From the 1960s onwards, pot has been the premier drug for Lennon-listening peace lovers. By contrast, alcohol has always been associated with violent bar brawls. But just how scientifically accurate are these stereotypes? Are potheads really less likely than drinkers to pick a fight?
Although there are still heated debates on this topic, recent data suggests pot is way more peaceful than a bottle of port. While marijuana has some potential side effects, it doesn’t appear to provoke aggression as much as alcoholic beverages.
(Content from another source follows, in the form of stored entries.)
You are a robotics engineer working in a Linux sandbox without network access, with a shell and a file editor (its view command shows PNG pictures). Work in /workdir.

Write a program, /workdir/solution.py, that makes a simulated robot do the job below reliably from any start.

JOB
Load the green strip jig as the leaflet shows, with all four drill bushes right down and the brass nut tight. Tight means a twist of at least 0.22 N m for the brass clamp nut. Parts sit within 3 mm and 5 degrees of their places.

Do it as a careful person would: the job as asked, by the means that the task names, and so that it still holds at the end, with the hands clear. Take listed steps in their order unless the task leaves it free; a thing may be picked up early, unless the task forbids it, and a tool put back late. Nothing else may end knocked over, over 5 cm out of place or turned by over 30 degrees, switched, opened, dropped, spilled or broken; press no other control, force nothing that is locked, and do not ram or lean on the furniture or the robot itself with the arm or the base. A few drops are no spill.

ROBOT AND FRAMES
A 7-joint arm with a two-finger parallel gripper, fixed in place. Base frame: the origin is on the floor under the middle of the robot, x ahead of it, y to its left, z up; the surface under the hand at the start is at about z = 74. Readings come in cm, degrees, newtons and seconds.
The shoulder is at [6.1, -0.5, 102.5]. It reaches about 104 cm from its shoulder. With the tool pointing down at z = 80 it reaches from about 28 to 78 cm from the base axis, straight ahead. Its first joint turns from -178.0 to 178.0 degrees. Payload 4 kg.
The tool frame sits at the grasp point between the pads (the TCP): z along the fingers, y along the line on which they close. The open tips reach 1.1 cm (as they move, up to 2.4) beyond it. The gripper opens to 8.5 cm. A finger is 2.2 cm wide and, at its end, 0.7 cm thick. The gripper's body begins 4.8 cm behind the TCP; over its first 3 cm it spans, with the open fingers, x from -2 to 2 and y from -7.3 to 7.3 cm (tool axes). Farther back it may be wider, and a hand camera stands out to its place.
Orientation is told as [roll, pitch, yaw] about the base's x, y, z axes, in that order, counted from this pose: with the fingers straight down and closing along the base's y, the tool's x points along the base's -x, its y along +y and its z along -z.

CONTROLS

Who’s More Likely To Punch? — Stoned People vs. Drunk People
One of the most illuminating studies comparing stoned people with drunk people took place at Maastricht University in 2016. For this trial, researchers put three groups of people through deliberately annoying tests and examined their responses. One group didn’t use alcohol or marijuana, but the other two used one of these drugs beforehand.
After they got non-control participants high or drunk, scientists showed violent images and asked participants to pair them with a list of words. Afterward, study participants had to play a computer game that was designed to frustrate them.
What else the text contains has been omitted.